Im IÖW/future-Ranking wird jeder Bericht systematisch anhand eines Kriterienkatalogs bewertet. Die Bewertung umfasst zwölf Hauptkriterien wie etwa ökologische Aspekte der Produktion, Verantwortung in der Lieferkette oder Interessen der Mitarbeiter/innen, die in insgesamt 48 Einzelkriterien spezifiziert werden. Die allgemeinen Kriterien werden zudem punktuell durch branchenspezifische Kriterien ergänzt. Diese beziehen sich auf Besonderheiten der Branchen insbesondere hinsichtlich ökologischer und sozialer Anforderungen in den Bereichen Produktion, Produkte und Lieferkette.

Um aktuelle Entwicklungen im Bereich der Nachhaltigkeitsberichterstattung auf nationaler wie internationaler Ebene einzubeziehen, werden die Bewertungskriterien regelmäßig überarbeitet. Die letzte grundlegende Neufassung der Kriterien erfolgte im Ranking 2009 in einem mehrstufigen dialogischen Verfahren mit Unternehmen, Verbänden, Politik, Verwaltung und zivilgesellschaftlichen Organisationen. Für das Ranking 2011 wurden die Kriterien sowie die Branchenpapiere leicht überarbeitet und aktualisiert.

Bewertungsprozess

Das Ranking startet jeweils mit einer Befragung zum Stand der Nachhaltigkeitsberichterstattung der Unternehmen, der Aktualisierung oder Überarbeitung der Bewertungskriterien und der Zusammenstellung der Stichprobe. Während die aktuell vorliegenden Berichte in den weiteren Bewertungsprozess eingehen, wird für alle anderen Unternehmen ohne eigenständigen Bericht erfasst, ob und in welcher Form sie die Öffentlichkeit darüber, wie sie ihre gesellschaftliche Verantwortung wahrnehmen, informieren. So entsteht am Ende ein komplettes Abbild der Kommunikationsaktivitäten der deutschen Großunternehmen in ihren unterschiedlichen Formaten und Umfängen - bis hin zur Auflistung derjenigen Unternehmen, die keinerlei Informationen preisgeben (Nicht-Berichterstatter).

Der eigentliche Bewertungsprozess besteht aus mehreren Bewertungsphasen.
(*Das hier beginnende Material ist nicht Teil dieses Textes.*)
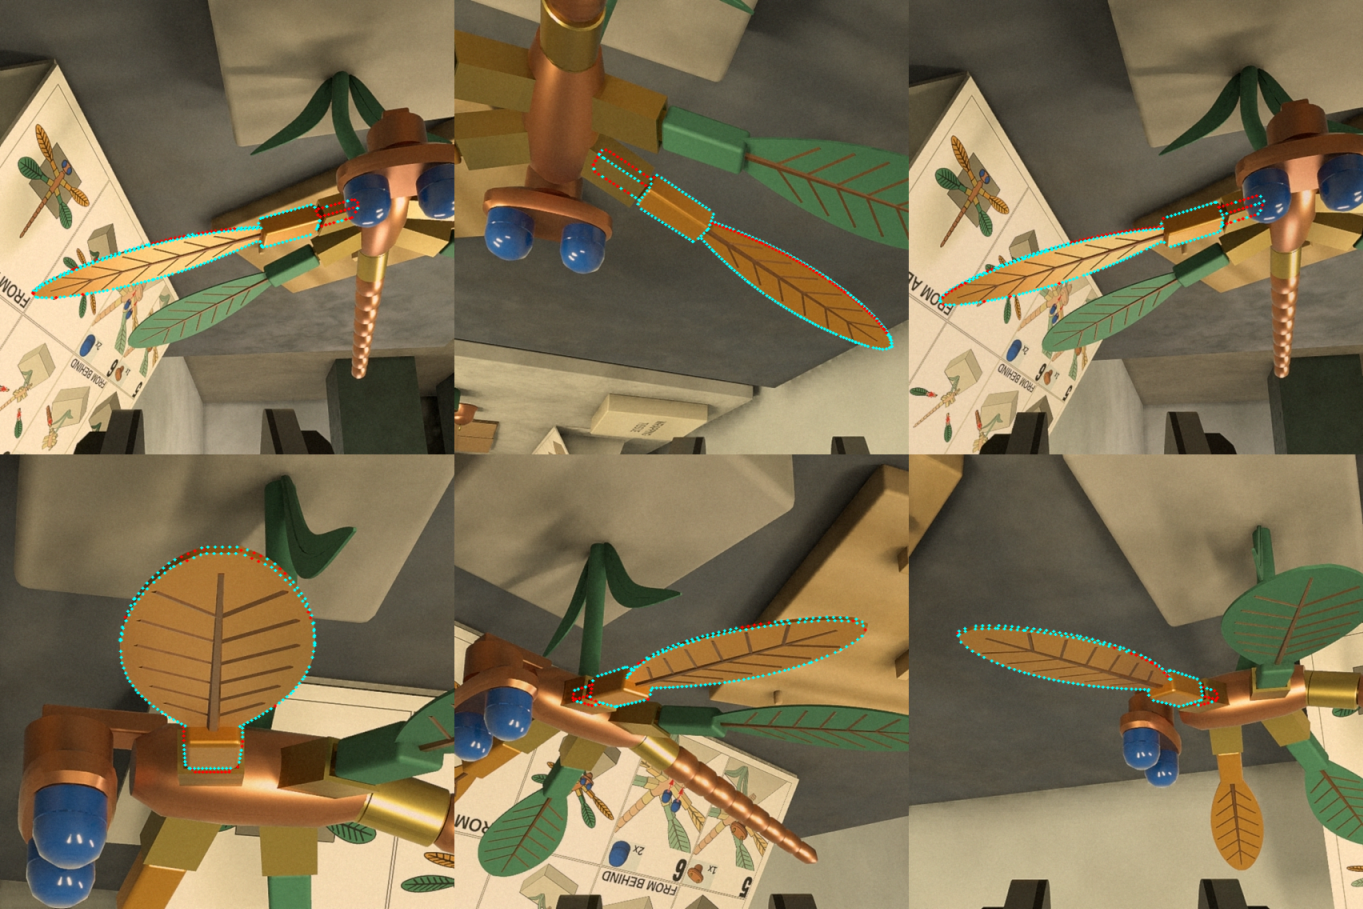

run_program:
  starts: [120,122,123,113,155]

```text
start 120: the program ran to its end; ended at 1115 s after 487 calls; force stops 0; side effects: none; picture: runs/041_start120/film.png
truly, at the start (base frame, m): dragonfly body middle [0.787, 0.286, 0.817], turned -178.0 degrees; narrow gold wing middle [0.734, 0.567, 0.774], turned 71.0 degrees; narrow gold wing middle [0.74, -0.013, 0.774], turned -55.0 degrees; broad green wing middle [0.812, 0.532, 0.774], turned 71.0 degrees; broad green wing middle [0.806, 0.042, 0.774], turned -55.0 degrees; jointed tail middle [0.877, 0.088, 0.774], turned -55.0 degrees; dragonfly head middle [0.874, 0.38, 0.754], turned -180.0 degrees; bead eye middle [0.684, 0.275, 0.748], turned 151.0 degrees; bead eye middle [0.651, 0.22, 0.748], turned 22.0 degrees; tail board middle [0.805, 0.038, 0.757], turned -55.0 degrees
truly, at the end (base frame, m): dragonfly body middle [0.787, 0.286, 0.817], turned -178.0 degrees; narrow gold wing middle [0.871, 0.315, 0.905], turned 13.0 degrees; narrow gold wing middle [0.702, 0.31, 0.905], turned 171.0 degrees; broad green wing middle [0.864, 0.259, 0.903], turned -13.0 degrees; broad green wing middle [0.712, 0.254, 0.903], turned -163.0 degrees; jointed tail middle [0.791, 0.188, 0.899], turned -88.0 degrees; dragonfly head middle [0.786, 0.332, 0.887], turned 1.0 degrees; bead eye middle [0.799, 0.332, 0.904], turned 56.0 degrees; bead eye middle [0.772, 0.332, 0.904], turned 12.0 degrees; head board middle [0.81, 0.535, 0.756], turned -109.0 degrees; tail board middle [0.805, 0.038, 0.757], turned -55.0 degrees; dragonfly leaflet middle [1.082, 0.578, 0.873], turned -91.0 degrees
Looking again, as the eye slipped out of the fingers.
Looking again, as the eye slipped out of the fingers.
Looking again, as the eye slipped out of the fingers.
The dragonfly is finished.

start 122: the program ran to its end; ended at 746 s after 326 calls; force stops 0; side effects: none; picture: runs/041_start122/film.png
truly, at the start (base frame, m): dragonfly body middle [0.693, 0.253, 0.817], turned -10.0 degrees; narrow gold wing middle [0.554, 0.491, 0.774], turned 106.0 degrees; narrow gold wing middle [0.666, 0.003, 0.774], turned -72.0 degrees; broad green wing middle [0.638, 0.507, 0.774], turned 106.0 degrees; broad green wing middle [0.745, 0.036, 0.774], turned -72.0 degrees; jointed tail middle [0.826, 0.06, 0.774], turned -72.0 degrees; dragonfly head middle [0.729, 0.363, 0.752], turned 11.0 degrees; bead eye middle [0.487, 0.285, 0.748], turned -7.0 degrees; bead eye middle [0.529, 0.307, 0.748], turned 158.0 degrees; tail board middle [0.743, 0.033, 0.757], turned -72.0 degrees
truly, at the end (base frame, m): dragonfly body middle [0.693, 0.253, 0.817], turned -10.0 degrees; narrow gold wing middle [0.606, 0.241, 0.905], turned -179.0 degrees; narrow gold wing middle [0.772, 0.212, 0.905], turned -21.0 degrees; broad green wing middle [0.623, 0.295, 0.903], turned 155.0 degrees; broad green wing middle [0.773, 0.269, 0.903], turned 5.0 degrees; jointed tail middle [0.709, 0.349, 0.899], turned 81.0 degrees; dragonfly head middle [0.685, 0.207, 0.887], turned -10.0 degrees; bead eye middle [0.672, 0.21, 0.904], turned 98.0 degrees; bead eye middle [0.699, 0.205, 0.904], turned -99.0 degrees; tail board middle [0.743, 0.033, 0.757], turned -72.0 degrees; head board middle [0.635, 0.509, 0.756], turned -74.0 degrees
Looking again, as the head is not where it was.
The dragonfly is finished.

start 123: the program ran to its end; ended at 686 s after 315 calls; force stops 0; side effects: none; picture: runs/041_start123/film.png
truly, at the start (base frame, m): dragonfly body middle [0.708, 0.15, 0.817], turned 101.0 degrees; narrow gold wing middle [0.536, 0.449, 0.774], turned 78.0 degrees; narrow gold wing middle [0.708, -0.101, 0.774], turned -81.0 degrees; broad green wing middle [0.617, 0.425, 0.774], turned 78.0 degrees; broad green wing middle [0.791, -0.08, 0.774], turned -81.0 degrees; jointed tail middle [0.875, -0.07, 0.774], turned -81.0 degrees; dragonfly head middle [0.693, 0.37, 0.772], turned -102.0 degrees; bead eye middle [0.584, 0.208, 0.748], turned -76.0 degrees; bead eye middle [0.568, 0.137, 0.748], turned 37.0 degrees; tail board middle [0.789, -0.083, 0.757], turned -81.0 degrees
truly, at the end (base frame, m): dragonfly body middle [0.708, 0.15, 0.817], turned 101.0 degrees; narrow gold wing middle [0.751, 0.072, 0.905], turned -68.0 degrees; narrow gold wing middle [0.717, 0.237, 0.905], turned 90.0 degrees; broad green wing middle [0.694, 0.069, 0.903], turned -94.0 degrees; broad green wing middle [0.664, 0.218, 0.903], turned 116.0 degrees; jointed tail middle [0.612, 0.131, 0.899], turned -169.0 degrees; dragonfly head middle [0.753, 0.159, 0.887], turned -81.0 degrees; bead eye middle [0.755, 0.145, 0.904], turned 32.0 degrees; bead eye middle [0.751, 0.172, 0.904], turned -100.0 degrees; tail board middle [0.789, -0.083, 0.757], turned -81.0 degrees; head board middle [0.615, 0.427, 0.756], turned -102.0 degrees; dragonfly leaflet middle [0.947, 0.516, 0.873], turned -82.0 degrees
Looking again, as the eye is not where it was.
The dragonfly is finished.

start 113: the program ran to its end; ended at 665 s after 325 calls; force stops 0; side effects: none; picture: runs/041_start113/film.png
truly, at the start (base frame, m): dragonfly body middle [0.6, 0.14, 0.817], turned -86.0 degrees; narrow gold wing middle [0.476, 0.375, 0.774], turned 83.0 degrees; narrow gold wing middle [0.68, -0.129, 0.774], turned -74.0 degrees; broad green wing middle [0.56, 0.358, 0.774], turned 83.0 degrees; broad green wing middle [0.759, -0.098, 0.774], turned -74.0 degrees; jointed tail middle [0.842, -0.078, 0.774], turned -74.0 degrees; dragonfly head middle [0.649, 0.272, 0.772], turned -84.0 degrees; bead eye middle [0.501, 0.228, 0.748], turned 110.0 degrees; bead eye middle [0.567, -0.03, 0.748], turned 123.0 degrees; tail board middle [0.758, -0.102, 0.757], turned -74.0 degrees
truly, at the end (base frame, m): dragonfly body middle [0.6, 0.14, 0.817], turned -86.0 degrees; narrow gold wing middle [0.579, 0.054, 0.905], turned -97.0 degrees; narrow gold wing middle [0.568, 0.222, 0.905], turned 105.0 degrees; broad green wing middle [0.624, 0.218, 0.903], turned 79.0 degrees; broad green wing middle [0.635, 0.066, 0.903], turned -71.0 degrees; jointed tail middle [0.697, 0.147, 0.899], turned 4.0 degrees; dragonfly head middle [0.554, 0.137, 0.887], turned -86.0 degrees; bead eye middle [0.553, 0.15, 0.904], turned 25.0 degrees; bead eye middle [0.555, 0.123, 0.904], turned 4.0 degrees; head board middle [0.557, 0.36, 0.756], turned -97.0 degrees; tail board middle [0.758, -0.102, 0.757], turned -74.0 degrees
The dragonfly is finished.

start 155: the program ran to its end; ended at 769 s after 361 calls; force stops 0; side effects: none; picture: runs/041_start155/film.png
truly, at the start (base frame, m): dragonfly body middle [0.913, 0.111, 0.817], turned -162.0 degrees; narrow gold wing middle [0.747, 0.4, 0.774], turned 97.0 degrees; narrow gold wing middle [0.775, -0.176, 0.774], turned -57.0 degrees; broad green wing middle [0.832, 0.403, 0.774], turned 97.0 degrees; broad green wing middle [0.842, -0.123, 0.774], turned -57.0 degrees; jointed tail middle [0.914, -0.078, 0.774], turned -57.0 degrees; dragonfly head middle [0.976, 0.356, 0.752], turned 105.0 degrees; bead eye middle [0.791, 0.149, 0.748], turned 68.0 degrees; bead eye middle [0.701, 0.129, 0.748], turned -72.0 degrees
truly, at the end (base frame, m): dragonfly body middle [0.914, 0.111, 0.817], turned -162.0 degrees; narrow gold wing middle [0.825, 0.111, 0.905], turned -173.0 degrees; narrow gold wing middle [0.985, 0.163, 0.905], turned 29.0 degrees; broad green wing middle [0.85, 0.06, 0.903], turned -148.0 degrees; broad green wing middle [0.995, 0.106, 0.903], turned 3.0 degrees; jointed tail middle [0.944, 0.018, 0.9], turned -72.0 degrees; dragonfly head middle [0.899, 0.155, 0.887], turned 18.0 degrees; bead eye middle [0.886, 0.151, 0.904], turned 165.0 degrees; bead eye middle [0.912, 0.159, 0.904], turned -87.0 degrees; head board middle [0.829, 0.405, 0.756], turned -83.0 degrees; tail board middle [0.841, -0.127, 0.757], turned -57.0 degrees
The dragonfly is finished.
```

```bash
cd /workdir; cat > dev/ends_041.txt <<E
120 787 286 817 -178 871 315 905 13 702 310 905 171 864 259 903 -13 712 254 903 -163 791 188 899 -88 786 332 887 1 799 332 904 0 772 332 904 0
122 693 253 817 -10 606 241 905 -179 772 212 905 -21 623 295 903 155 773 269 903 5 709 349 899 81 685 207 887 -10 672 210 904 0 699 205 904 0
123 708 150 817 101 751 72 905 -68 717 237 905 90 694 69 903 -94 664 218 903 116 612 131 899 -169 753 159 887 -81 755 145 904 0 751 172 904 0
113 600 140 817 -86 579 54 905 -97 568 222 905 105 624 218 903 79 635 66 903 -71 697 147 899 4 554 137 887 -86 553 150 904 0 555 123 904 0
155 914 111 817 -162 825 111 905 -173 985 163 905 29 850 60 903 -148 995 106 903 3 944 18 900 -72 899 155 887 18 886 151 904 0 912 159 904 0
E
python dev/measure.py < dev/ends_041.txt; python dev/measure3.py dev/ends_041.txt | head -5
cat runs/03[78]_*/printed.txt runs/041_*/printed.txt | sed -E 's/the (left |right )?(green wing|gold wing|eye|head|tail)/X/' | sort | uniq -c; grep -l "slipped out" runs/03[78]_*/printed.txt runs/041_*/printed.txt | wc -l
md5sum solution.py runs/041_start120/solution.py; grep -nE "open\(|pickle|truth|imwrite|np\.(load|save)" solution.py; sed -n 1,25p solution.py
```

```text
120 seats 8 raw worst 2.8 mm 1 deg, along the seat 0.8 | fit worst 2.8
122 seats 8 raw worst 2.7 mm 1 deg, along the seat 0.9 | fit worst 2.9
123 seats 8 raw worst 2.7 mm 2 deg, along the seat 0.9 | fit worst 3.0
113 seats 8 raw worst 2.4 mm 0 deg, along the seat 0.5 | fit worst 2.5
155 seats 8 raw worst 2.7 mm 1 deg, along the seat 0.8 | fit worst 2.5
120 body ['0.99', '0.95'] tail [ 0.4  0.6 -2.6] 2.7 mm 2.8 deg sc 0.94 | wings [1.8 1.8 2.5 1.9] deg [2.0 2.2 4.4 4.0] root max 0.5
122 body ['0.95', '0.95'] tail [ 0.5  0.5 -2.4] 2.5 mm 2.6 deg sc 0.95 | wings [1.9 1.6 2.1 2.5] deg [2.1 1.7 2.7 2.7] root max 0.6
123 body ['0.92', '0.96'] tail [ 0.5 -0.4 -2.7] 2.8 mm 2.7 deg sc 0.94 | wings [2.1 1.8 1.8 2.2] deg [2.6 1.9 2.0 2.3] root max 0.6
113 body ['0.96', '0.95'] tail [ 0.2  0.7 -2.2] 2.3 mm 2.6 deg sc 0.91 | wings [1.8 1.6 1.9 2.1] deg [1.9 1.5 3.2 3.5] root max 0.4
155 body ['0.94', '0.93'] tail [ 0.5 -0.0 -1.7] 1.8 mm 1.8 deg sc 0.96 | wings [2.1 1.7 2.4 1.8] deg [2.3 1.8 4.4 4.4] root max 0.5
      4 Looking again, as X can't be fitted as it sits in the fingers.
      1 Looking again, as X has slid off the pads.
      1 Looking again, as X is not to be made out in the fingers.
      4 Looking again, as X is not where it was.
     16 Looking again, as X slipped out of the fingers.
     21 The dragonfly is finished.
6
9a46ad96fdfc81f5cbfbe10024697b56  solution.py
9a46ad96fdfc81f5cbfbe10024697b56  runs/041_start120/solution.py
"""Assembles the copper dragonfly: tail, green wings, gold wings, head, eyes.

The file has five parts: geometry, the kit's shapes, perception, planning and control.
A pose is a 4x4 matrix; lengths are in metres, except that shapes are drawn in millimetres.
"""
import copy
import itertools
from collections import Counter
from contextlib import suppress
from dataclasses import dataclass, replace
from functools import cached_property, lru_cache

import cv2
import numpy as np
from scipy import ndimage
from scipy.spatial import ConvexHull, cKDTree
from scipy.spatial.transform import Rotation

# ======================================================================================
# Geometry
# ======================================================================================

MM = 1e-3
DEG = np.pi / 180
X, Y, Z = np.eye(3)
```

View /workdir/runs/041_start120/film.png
Dabei wechseln standardisierte Bewertungen durch die Branchenverantwortlichen mit internen und externen Qualitätssicherungsschleifen und Überarbeitungen der Bewertungen ab. Die interne Qualitätssicherung folgt zum einen je Bewertung dem Vier-Augen-Prinzip und gewährleistet zum anderen den branchen- und bewerterübergreifenden Abgleich der Bewertungen. Die externe Qualitätssicherung besteht aus einer Feedbackschleife mit den Unternehmen: Sie erhalten jeweils ihren Bewertungsbogen mit allen bewertungsrelevanten Angaben und können schriftlich auf Missverständnisse oder nicht berücksichtigte Informationen hinweisen. Internen und externen Qualitätssicherungen folgen jeweils Überarbeitungen und Branchenabgleiche durch die Branchenverantwortlichen. Ein nochmaliger Gesamtabgleich bildet den Abschluss des Bewertungsprozesses und die Basis für die detaillierten Auswertungen im Ergebnisbericht.